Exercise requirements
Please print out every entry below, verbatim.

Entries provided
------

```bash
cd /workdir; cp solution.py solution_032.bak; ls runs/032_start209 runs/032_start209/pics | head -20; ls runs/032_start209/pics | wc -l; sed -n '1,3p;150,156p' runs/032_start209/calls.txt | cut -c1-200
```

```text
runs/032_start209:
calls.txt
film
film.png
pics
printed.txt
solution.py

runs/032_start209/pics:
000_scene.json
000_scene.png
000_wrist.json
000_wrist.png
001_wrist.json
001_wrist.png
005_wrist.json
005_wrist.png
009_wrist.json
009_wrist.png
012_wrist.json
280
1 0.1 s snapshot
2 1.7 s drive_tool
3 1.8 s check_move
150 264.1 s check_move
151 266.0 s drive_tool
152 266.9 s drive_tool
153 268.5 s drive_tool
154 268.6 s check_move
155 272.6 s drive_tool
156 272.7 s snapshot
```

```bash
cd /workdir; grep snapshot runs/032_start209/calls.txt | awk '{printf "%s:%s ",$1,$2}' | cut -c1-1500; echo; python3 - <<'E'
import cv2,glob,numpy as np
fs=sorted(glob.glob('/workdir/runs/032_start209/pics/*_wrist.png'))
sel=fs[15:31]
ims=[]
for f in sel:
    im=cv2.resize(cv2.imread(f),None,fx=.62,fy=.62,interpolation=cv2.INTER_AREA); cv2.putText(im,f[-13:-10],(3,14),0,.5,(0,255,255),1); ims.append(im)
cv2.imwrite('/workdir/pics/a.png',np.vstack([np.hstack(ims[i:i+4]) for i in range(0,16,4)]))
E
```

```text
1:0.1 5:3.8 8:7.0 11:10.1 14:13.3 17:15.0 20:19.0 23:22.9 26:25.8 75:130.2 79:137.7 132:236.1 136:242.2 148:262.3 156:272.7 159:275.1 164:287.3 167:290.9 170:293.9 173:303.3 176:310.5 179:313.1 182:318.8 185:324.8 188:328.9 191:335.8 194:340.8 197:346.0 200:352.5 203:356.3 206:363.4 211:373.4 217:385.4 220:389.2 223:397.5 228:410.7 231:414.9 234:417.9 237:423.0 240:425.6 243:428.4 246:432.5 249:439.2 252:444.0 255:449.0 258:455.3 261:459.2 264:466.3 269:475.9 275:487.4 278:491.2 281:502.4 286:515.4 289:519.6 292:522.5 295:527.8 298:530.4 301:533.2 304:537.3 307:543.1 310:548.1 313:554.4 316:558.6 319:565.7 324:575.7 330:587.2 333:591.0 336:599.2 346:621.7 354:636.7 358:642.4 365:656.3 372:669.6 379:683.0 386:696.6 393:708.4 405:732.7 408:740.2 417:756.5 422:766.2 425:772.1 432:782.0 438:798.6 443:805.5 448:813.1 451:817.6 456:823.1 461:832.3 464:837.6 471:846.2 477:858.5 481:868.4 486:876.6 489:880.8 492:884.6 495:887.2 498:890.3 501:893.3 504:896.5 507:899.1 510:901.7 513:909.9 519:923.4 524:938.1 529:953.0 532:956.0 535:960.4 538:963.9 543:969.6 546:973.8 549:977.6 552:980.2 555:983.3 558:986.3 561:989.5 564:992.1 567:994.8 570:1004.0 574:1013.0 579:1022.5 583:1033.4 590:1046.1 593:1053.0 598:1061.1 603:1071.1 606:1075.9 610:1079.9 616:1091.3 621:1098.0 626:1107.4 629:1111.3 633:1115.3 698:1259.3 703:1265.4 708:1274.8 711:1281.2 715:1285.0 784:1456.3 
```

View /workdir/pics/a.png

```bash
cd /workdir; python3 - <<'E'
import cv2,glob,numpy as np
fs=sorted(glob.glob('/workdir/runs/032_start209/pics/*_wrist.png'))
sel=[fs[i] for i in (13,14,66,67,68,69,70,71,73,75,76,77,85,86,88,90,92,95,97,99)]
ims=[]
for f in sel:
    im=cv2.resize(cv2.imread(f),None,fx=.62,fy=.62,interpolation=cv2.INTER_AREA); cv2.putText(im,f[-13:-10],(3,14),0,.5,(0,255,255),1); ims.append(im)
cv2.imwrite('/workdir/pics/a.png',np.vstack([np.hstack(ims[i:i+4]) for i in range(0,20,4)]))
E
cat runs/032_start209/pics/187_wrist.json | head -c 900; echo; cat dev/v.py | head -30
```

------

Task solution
```bash
cd /workdir; cp solution.py solution_032.bak; ls runs/032_start209 runs/032_start209/pics | head -20; ls runs/032_start209/pics | wc -l; sed -n '1,3p;150,156p' runs/032_start209/calls.txt | cut -c1-200
```

```text
runs/032_start209:
calls.txt
film
film.png
pics
printed.txt
solution.py

runs/032_start209/pics:
000_scene.json
000_scene.png
000_wrist.json
000_wrist.png
001_wrist.json
001_wrist.png
005_wrist.json
005_wrist.png
009_wrist.json
009_wrist.png
012_wrist.json
280
1 0.1 s snapshot
2 1.7 s drive_tool
3 1.8 s check_move
150 264.1 s check_move
151 266.0 s drive_tool
152 266.9 s drive_tool
153 268.5 s drive_tool
154 268.6 s check_move
155 272.6 s drive_tool
156 272.7 s snapshot
```

```bash
cd /workdir; grep snapshot runs/032_start209/calls.txt | awk '{printf "%s:%s ",$1,$2}' | cut -c1-1500; echo; python3 - <<'E'
import cv2,glob,numpy as np
fs=sorted(glob.glob('/workdir/runs/032_start209/pics/*_wrist.png'))
sel=fs[15:31]
ims=[]
for f in sel:
    im=cv2.resize(cv2.imread(f),None,fx=.62,fy=.62,interpolation=cv2.INTER_AREA); cv2.putText(im,f[-13:-10],(3,14),0,.5,(0,255,255),1); ims.append(im)
cv2.imwrite('/workdir/pics/a.png',np.vstack([np.hstack(ims[i:i+4]) for i in range(0,16,4)]))
E
```

```text
1:0.1 5:3.8 8:7.0 11:10.1 14:13.3 17:15.0 20:19.0 23:22.9 26:25.8 75:130.2 79:137.7 132:236.1 136:242.2 148:262.3 156:272.7 159:275.1 164:287.3 167:290.9 170:293.9 173:303.3 176:310.5 179:313.1 182:318.8 185:324.8 188:328.9 191:335.8 194:340.8 197:346.0 200:352.5 203:356.3 206:363.4 211:373.4 217:385.4 220:389.2 223:397.5 228:410.7 231:414.9 234:417.9 237:423.0 240:425.6 243:428.4 246:432.5 249:439.2 252:444.0 255:449.0 258:455.3 261:459.2 264:466.3 269:475.9 275:487.4 278:491.2 281:502.4 286:515.4 289:519.6 292:522.5 295:527.8 298:530.4 301:533.2 304:537.3 307:543.1 310:548.1 313:554.4 316:558.6 319:565.7 324:575.7 330:587.2 333:591.0 336:599.2 346:621.7 354:636.7 358:642.4 365:656.3 372:669.6 379:683.0 386:696.6 393:708.4 405:732.7 408:740.2 417:756.5 422:766.2 425:772.1 432:782.0 438:798.6 443:805.5 448:813.1 451:817.6 456:823.1 461:832.3 464:837.6 471:846.2 477:858.5 481:868.4 486:876.6 489:880.8 492:884.6 495:887.2 498:890.3 501:893.3 504:896.5 507:899.1 510:901.7 513:909.9 519:923.4 524:938.1 529:953.0 532:956.0 535:960.4 538:963.9 543:969.6 546:973.8 549:977.6 552:980.2 555:983.3 558:986.3 561:989.5 564:992.1 567:994.8 570:1004.0 574:1013.0 579:1022.5 583:1033.4 590:1046.1 593:1053.0 598:1061.1 603:1071.1 606:1075.9 610:1079.9 616:1091.3 621:1098.0 626:1107.4 629:1111.3 633:1115.3 698:1259.3 703:1265.4 708:1274.8 711:1281.2 715:1285.0 784:1456.3 
```

View /workdir/pics/a.png

```bash
cd /workdir; python3 - <<'E'
import cv2,glob,numpy as np
fs=sorted(glob.glob('/workdir/runs/032_start209/pics/*_wrist.png'))
sel=[fs[i] for i in (13,14,66,67,68,69,70,71,73,75,76,77,85,86,88,90,92,95,97,99)]
ims=[]
for f in sel:
    im=cv2.resize(cv2.imread(f),None,fx=.62,fy=.62,interpolation=cv2.INTER_AREA); cv2.putText(im,f[-13:-10],(3,14),0,.5,(0,255,255),1); ims.append(im)
cv2.imwrite('/workdir/pics/a.png',np.vstack([np.hstack(ims[i:i+4]) for i in range(0,20,4)]))
E
cat runs/032_start209/pics/187_wrist.json | head -c 900; echo; cat dev/v.py | head -30
```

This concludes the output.